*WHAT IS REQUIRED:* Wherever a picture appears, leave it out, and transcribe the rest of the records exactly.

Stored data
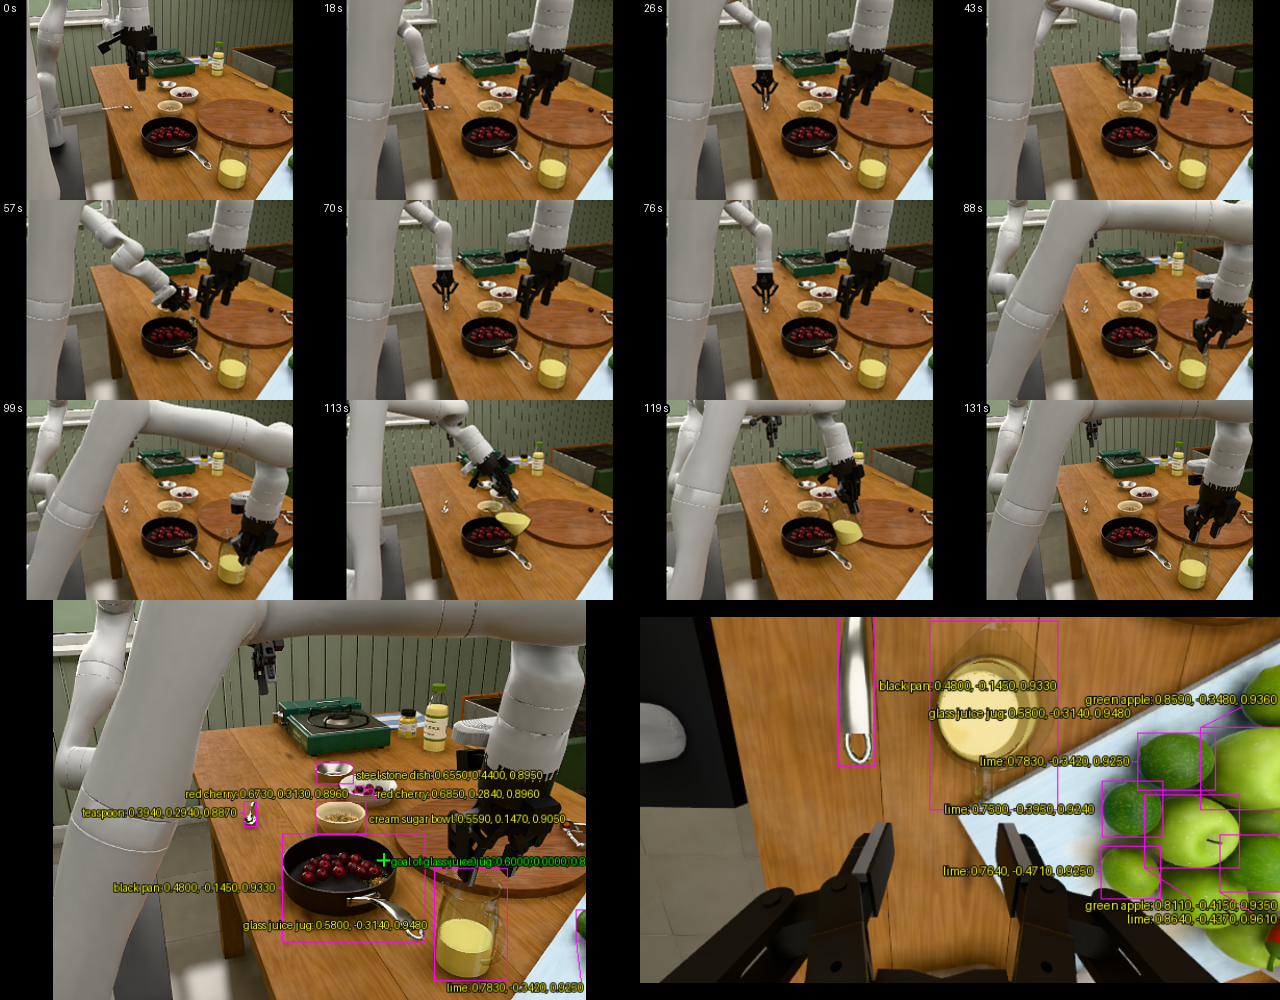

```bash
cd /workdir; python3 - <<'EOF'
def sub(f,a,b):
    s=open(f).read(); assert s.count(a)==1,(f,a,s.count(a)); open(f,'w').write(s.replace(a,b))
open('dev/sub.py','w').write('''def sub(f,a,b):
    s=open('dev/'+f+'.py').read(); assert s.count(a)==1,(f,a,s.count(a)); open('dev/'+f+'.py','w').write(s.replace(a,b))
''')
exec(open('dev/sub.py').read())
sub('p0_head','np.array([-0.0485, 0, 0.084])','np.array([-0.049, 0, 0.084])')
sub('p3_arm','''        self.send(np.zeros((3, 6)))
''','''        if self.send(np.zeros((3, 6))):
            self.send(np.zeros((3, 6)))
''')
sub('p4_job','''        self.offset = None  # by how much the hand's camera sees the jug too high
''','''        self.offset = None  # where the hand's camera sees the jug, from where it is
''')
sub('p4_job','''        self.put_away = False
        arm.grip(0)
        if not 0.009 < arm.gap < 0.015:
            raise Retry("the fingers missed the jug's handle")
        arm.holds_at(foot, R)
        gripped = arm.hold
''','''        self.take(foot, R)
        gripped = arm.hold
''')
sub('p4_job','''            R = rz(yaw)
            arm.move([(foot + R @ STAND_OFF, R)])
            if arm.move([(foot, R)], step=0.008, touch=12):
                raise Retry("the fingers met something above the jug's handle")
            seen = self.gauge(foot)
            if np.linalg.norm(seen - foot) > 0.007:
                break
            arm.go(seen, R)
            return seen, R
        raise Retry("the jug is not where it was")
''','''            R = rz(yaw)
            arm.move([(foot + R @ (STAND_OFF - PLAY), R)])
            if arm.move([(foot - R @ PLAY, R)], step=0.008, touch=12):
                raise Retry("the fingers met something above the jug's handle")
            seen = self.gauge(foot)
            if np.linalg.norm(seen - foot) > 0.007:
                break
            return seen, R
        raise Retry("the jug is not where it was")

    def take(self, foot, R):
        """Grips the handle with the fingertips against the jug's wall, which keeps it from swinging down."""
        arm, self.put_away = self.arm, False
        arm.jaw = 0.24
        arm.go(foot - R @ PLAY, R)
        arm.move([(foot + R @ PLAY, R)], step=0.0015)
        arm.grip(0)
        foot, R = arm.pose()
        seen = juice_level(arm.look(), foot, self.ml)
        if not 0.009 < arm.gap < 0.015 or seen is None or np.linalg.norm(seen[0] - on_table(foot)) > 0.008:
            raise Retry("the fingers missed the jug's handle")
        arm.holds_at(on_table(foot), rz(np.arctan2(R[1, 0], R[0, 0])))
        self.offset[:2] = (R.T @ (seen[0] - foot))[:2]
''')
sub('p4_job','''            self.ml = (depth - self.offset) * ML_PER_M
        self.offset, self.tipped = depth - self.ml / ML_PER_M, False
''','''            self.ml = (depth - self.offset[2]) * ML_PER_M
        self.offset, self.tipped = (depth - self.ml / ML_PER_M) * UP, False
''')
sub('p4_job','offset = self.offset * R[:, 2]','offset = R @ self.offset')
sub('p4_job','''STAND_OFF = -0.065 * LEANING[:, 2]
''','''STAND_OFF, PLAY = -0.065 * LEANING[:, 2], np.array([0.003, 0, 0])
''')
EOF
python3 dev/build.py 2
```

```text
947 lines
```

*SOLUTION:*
```bash
cd /workdir; python3 - <<'EOF'
def sub(f,a,b):
    s=open(f).read(); assert s.count(a)==1,(f,a,s.count(a)); open(f,'w').write(s.replace(a,b))
open('dev/sub.py','w').write('''def sub(f,a,b):
    s=open('dev/'+f+'.py').read(); assert s.count(a)==1,(f,a,s.count(a)); open('dev/'+f+'.py','w').write(s.replace(a,b))
''')
exec(open('dev/sub.py').read())
sub('p0_head','np.array([-0.0485, 0, 0.084])','np.array([-0.049, 0, 0.084])')
sub('p3_arm','''        self.send(np.zeros((3, 6)))
''','''        if self.send(np.zeros((3, 6))):
            self.send(np.zeros((3, 6)))
''')
sub('p4_job','''        self.offset = None  # by how much the hand's camera sees the jug too high
''','''        self.offset = None  # where the hand's camera sees the jug, from where it is
''')
sub('p4_job','''        self.put_away = False
        arm.grip(0)
        if not 0.009 < arm.gap < 0.015:
            raise Retry("the fingers missed the jug's handle")
        arm.holds_at(foot, R)
        gripped = arm.hold
''','''        self.take(foot, R)
        gripped = arm.hold
''')
sub('p4_job','''            R = rz(yaw)
            arm.move([(foot + R @ STAND_OFF, R)])
            if arm.move([(foot, R)], step=0.008, touch=12):
                raise Retry("the fingers met something above the jug's handle")
            seen = self.gauge(foot)
            if np.linalg.norm(seen - foot) > 0.007:
                break
            arm.go(seen, R)
            return seen, R
        raise Retry("the jug is not where it was")
''','''            R = rz(yaw)
            arm.move([(foot + R @ (STAND_OFF - PLAY), R)])
            if arm.move([(foot - R @ PLAY, R)], step=0.008, touch=12):
                raise Retry("the fingers met something above the jug's handle")
            seen = self.gauge(foot)
            if np.linalg.norm(seen - foot) > 0.007:
                break
            return seen, R
        raise Retry("the jug is not where it was")

    def take(self, foot, R):
        """Grips the handle with the fingertips against the jug's wall, which keeps it from swinging down."""
        arm, self.put_away = self.arm, False
        arm.jaw = 0.24
        arm.go(foot - R @ PLAY, R)
        arm.move([(foot + R @ PLAY, R)], step=0.0015)
        arm.grip(0)
        foot, R = arm.pose()
        seen = juice_level(arm.look(), foot, self.ml)
        if not 0.009 < arm.gap < 0.015 or seen is None or np.linalg.norm(seen[0] - on_table(foot)) > 0.008:
            raise Retry("the fingers missed the jug's handle")
        arm.holds_at(on_table(foot), rz(np.arctan2(R[1, 0], R[0, 0])))
        self.offset[:2] = (R.T @ (seen[0] - foot))[:2]
''')
sub('p4_job','''            self.ml = (depth - self.offset) * ML_PER_M
        self.offset, self.tipped = depth - self.ml / ML_PER_M, False
''','''            self.ml = (depth - self.offset[2]) * ML_PER_M
        self.offset, self.tipped = (depth - self.ml / ML_PER_M) * UP, False
''')
sub('p4_job','offset = self.offset * R[:, 2]','offset = R @ self.offset')
sub('p4_job','''STAND_OFF = -0.065 * LEANING[:, 2]
''','''STAND_OFF, PLAY = -0.065 * LEANING[:, 2], np.array([0.003, 0, 0])
''')
EOF
python3 dev/build.py 2
```

```text
947 lines
```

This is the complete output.